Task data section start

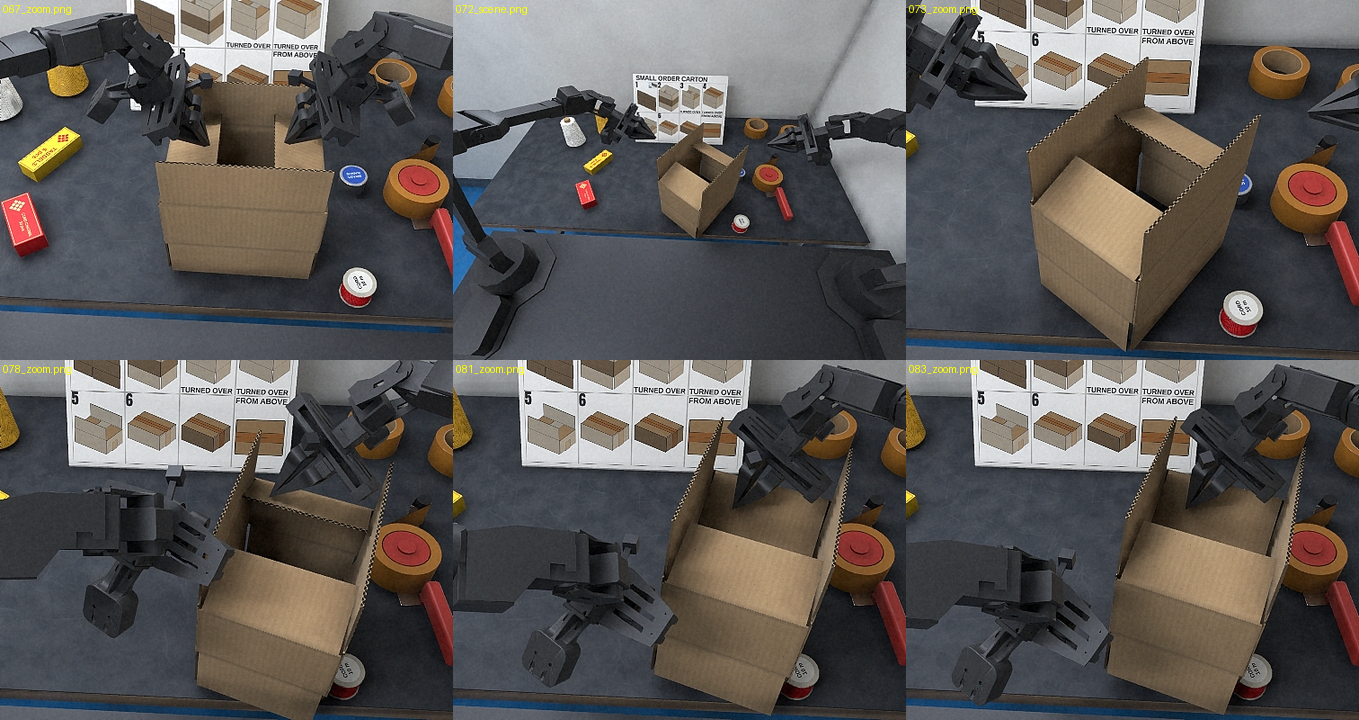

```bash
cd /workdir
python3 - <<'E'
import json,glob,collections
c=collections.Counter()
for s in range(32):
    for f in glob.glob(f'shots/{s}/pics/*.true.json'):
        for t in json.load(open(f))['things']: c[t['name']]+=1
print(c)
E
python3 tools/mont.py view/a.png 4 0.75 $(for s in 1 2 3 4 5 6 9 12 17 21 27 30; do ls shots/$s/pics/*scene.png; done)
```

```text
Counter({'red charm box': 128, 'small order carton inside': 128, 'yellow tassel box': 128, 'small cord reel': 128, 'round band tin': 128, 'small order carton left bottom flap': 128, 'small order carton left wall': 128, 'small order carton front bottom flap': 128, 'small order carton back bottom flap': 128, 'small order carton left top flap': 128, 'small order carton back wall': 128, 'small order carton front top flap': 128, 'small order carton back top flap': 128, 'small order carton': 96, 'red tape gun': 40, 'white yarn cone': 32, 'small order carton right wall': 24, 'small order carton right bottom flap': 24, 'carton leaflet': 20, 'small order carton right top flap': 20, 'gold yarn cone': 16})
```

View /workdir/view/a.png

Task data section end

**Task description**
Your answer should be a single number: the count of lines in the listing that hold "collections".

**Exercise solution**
2